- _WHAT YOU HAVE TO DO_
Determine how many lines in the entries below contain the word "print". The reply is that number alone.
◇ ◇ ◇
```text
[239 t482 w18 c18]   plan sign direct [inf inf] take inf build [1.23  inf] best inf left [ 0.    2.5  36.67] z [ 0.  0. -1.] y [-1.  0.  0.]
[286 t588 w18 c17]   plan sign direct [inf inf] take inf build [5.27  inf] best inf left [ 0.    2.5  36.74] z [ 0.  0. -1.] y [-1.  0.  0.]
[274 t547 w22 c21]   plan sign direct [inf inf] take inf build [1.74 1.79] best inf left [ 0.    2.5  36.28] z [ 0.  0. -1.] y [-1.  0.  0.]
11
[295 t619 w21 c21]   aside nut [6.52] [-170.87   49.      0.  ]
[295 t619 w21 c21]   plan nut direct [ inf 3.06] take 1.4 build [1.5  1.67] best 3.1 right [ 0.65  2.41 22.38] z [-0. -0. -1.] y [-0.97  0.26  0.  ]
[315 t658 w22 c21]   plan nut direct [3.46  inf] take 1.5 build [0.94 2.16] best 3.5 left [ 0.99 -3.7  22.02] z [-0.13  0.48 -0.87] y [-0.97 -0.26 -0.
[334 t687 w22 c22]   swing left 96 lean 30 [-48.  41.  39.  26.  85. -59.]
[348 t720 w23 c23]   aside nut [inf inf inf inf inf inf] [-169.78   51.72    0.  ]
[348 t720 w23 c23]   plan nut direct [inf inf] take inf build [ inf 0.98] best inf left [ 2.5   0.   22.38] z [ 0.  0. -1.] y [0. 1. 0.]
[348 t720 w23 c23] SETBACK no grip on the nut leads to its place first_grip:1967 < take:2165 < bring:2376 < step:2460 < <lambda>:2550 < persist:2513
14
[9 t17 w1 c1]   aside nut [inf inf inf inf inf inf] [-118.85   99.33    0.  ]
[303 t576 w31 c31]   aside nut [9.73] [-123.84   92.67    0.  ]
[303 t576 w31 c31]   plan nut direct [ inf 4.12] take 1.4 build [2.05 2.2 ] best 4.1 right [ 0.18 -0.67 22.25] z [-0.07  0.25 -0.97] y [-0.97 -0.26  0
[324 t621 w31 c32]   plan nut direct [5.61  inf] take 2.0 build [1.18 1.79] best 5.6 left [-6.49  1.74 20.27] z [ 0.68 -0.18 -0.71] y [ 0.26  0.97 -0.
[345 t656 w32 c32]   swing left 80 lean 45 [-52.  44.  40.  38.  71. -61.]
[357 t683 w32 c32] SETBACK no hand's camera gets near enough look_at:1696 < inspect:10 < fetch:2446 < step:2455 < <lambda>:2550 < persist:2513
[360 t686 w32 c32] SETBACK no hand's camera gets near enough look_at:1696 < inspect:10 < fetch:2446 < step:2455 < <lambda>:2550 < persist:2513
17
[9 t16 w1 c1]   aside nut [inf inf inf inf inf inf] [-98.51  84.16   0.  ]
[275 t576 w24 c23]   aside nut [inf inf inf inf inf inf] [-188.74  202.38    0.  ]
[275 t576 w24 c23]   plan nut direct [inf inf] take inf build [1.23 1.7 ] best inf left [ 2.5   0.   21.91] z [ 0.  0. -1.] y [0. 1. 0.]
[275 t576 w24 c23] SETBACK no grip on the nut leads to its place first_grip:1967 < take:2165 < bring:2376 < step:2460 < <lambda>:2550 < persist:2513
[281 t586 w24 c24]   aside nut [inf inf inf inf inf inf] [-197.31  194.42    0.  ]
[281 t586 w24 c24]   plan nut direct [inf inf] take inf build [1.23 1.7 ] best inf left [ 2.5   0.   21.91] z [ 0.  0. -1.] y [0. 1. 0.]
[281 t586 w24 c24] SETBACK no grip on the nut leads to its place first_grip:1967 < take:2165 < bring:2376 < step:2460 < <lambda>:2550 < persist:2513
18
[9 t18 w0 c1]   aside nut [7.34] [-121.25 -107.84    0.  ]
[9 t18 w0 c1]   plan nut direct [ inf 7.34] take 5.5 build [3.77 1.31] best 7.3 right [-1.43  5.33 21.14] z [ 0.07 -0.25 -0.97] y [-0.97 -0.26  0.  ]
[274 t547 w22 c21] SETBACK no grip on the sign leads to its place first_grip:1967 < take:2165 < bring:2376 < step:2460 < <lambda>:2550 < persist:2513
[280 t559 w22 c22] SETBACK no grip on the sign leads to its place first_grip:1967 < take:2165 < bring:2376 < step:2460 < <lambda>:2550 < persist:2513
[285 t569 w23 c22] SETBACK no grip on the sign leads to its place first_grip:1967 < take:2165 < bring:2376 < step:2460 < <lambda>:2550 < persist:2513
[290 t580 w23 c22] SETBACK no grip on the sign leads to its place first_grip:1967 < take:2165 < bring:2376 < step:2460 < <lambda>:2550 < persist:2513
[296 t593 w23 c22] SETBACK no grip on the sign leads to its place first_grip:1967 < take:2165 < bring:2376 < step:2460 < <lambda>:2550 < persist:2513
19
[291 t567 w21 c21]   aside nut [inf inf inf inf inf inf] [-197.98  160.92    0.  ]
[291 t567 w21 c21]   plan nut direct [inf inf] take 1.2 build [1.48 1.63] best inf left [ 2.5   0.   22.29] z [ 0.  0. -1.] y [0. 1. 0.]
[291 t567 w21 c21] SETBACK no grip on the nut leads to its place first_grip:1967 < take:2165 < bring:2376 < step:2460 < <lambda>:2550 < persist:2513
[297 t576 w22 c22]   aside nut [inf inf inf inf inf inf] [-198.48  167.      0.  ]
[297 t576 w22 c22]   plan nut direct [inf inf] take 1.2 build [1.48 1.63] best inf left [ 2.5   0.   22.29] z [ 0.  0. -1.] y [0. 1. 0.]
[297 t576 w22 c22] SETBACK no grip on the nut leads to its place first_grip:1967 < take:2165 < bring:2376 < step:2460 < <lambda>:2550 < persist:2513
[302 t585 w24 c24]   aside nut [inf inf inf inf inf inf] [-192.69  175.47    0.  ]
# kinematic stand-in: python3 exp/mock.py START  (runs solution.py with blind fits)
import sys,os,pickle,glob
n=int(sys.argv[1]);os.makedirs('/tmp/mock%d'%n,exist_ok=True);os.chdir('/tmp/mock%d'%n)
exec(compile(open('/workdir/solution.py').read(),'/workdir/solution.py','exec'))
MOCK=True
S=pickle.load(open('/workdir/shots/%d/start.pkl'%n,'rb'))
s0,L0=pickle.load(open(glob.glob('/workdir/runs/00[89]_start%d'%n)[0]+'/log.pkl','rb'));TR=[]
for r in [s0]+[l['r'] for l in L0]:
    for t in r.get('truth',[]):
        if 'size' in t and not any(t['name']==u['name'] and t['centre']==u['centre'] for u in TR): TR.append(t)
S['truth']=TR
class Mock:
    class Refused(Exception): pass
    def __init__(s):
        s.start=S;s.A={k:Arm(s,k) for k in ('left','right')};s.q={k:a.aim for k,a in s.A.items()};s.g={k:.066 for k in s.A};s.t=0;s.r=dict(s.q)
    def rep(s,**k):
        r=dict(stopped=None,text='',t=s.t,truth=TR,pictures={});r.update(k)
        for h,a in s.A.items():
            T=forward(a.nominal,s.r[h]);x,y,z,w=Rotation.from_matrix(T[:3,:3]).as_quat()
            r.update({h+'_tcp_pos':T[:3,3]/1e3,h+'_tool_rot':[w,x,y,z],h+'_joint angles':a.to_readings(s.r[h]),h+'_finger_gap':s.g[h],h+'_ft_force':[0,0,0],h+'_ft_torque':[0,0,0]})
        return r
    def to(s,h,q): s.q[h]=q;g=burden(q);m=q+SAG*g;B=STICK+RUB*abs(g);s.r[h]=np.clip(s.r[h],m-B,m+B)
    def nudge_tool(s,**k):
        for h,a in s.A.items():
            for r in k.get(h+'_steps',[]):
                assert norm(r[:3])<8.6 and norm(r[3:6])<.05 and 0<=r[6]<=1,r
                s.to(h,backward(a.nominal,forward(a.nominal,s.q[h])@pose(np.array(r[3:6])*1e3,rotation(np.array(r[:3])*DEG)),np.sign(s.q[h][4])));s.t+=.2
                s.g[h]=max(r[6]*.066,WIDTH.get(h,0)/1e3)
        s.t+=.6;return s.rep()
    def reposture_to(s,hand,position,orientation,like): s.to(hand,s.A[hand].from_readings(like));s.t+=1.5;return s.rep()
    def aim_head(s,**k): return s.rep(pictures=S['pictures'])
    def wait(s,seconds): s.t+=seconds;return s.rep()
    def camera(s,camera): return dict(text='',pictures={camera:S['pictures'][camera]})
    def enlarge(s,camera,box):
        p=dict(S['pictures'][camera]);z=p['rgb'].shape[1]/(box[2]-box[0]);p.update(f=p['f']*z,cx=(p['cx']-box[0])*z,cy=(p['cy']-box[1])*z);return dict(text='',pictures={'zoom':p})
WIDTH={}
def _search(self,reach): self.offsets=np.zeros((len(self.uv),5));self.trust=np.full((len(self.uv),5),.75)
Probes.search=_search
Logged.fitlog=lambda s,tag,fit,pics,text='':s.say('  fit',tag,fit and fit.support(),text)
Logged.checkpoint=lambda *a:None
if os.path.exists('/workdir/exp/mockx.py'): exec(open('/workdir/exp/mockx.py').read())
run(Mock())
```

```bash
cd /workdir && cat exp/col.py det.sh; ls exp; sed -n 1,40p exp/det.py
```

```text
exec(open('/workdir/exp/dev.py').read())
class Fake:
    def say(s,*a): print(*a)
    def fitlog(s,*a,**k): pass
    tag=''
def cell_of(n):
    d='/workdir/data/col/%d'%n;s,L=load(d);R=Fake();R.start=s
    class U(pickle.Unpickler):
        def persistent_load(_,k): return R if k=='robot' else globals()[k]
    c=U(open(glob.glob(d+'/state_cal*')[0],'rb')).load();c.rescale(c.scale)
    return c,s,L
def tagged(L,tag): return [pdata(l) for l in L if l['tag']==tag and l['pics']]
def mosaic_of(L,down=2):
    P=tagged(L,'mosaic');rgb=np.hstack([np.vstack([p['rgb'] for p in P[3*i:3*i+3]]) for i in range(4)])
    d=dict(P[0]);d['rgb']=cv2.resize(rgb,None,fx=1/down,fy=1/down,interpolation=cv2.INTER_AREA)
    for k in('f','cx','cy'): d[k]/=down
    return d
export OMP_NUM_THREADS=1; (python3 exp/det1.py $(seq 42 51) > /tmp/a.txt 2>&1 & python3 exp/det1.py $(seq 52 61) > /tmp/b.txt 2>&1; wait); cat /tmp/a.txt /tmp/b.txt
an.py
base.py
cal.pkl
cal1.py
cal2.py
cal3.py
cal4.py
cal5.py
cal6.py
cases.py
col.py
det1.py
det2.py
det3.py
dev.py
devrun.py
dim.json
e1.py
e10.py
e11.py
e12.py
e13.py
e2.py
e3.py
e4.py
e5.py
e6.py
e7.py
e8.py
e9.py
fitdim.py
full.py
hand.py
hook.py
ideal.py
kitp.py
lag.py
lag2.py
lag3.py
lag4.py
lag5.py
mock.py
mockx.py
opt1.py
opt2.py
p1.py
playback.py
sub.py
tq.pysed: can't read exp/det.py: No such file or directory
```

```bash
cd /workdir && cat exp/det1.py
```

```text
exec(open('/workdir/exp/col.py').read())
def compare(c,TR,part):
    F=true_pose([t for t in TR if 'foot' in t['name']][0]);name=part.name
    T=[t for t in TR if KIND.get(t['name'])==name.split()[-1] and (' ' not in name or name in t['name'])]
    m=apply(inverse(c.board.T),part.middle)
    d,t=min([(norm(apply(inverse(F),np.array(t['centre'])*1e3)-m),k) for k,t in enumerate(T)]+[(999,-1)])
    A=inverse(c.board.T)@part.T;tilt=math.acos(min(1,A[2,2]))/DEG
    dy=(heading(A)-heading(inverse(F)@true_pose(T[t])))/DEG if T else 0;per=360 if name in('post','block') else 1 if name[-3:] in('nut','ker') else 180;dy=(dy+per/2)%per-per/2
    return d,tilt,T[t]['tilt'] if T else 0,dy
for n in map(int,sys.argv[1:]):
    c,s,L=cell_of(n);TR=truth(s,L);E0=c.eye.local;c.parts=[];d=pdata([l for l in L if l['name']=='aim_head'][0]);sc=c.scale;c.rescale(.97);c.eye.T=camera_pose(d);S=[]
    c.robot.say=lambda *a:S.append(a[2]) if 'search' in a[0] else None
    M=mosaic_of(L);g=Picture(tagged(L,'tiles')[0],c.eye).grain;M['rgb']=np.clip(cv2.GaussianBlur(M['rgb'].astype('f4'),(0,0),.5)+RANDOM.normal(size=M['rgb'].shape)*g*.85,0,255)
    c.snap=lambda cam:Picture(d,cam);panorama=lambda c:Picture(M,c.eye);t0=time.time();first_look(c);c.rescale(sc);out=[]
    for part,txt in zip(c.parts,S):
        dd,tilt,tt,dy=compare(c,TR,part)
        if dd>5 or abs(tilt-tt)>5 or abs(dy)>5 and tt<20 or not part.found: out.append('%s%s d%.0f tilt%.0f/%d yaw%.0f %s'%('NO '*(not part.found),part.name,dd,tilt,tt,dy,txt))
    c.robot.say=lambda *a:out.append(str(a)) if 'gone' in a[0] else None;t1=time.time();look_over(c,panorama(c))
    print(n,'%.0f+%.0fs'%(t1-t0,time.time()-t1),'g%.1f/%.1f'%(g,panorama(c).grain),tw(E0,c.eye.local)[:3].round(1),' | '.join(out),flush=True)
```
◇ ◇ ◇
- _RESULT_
2